А в Москве прийти в себя никак не мог возбуждённый Дубов. Таня не отпускала его от себя ни на шаг. Уходя на кухню или в кабинет, он вынужден был через открытые двери говорить с ней. Понимал: она боялась. Заслышав у двери колокольчик, он успокоил, поймав мечущийся взгляд женщины, и пошёл открывать. Забрав покупки у секретарши и выпроводив женщину, принёсшую всю эту гору свёртков, он поспешил в спальню.

— Сейчас посмотрим, что тут, — разворачивал он на кровати пакеты. — Танюша, ты любишь обновки?

— Какие красивые обёртки, — погладила она цветную бумагу. — Обновки? Наверное, люблю. Не помню. Что-то мама покупала, только не помню что. В основном за ней донашивать пришлось.

— Теперь такую упаковку делают. Танюша, давай переоденемся. В моей рубашке, это не совсем тебе удобно.

— Хорошо.

— Вот так, — помогая ей сесть, он стянул с неё свою рубашку и попробовал переодеть в новое только, что принесённое. Послушно поднимая руки, она позволила нарядить себя в ночную рубашку и бельё. Найдя в пакете женскую расчёску, Илья сделал попытку расчесать её спутанные волосы.

— Больно, — поморщилась она.

— Больно? Что же делать? Я придумал, — обрадовался он. — Подожди минутку, я сейчас, только принесу ножницы.

— Что ты сделаешь?

— Отчекрыжу эту проблему и порядок. — Отрезав её спутанные сосульки до плеч, он без труда расчесал оставшиеся. Аккуратно подравняв, полюбовался на свою работу. — По-моему не плохо получилось.

— Обещай, что на работу не пойдёшь, меня одну не оставишь? — разговаривая, она взяла его большую руку в свои тонюсенькие пальчики.

— Сегодня нет, я договорился, если будет что-то срочное приедут сюда.

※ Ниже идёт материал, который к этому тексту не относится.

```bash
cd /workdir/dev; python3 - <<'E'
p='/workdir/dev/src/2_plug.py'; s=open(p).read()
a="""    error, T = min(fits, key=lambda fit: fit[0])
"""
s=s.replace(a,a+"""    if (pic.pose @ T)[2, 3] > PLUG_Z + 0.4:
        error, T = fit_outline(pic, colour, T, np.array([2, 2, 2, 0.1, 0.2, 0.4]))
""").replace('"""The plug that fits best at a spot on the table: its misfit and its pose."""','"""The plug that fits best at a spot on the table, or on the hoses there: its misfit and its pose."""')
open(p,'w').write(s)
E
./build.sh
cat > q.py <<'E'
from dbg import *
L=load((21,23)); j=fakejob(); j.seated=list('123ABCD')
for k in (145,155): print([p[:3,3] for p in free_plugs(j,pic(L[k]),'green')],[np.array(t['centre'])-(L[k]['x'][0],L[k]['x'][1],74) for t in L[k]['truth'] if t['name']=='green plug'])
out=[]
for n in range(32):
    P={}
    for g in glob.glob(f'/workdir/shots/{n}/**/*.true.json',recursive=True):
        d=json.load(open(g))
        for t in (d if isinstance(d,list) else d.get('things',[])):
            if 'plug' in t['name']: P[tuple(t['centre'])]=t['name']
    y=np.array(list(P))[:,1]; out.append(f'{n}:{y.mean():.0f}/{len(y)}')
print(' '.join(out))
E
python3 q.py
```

Завтра Лизонька прилетит, мне будет спокойнее оставлять тебя.

— Правда?

— Дочка не должна видеть тебя такой.

— Я страшная, да?

— Сейчас нормальная.

— Отнеси меня к зеркалу, у тебя есть оно?

— Шкаф зеркальный сбоку от тебя. Посмотрись, я придержу.

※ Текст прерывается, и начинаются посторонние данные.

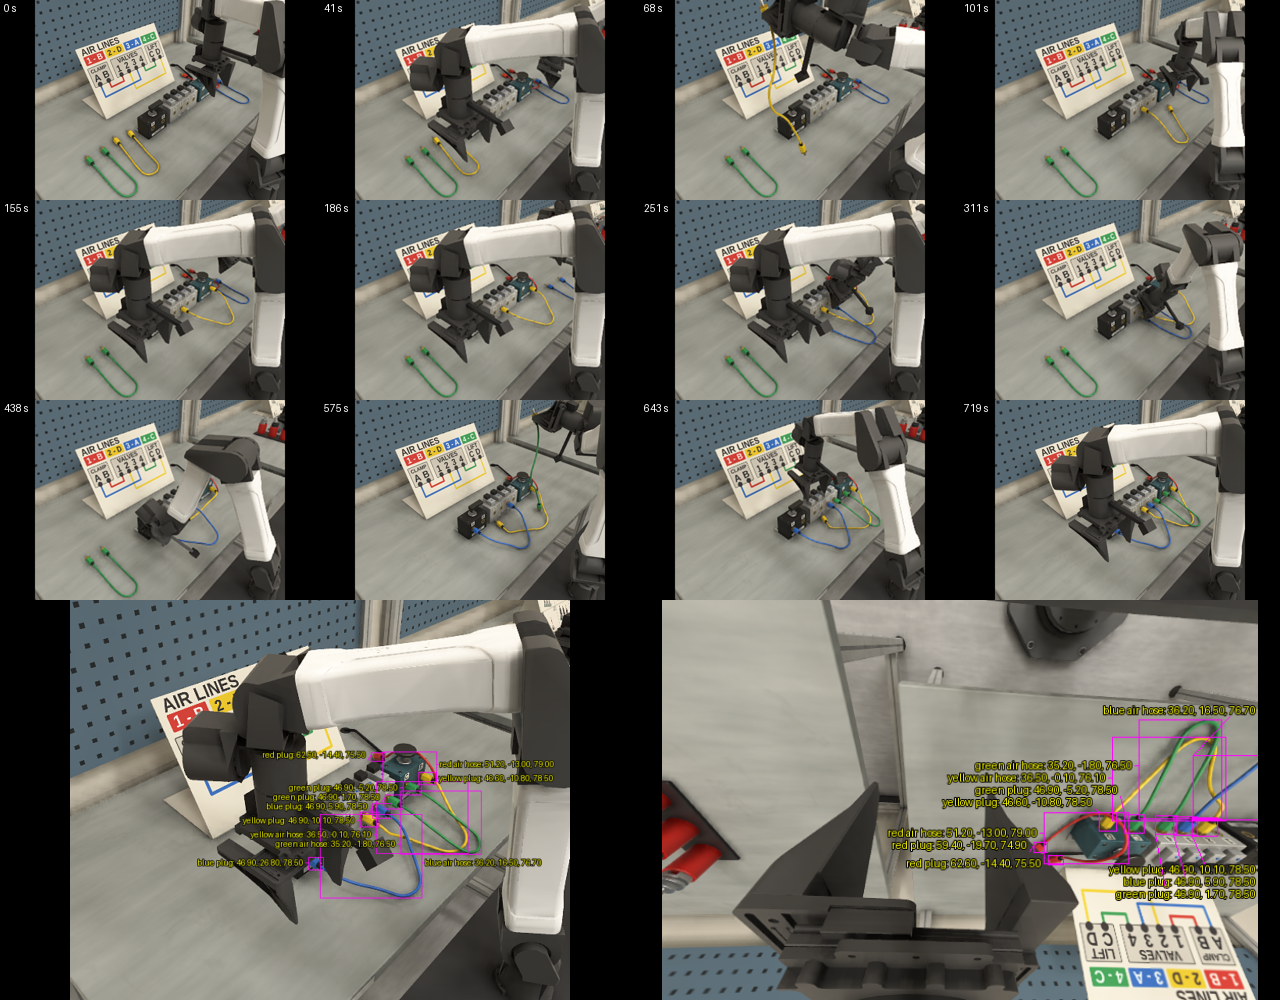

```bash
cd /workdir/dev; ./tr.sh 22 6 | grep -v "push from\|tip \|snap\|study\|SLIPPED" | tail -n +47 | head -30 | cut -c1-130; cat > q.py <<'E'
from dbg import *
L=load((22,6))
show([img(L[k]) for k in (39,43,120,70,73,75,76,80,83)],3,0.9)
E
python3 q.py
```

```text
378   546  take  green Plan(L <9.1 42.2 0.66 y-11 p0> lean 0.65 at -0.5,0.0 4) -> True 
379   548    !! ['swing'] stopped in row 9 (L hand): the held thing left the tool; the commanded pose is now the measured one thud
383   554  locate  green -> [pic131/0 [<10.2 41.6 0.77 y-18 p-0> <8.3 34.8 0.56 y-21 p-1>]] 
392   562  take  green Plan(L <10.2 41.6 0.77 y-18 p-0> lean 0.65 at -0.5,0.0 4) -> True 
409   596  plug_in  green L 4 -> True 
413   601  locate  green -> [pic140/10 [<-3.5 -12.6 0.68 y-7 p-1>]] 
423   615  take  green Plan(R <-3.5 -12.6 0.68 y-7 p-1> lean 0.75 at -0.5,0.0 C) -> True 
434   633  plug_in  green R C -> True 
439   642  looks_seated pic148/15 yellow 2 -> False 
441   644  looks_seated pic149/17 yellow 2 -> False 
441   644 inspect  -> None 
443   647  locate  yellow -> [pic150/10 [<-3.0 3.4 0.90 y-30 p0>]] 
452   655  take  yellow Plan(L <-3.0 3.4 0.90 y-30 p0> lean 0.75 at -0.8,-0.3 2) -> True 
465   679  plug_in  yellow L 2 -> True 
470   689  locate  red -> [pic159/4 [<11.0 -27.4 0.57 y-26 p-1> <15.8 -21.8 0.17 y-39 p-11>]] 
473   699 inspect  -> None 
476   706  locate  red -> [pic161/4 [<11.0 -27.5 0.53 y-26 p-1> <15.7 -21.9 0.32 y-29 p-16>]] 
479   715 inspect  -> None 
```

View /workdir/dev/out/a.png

— Илюша, я уже забыла, какая я была. Всё время держала в памяти твоё лицо. Боялась очень, что забуду и не узнаю тебя, а сердце не подскажет, когда ты придёшь. Тогда я останусь одна одинешенька в этом чужом мне мире.

Рассматривая своё отражение, она вдруг, отпустила его руку и заплакала:

— Эта страшная женщина в зеркале, неужели это я?

— Поправишься. Теперь всё в наших руках. Сходите с дочкой в салон, причёску сделаешь себе. Косметики сейчас навалом, подкрасишься. Всё это уже мелочи. Главное, жива. Пройдёшься с ней по магазинам, купишь, что тебе нужно. Ты только не волнуйся. Вот халат, тапочки. Бельё твоё в шкаф на полку положу. Одни косточки у тебя, в чём душа живёт. — Погладил он её выпирающие рёбра. — Да не беда, как там говорят: «были бы кости, а мясо нарастёт». Хватит на сегодня эмоций, поужинаем и спать.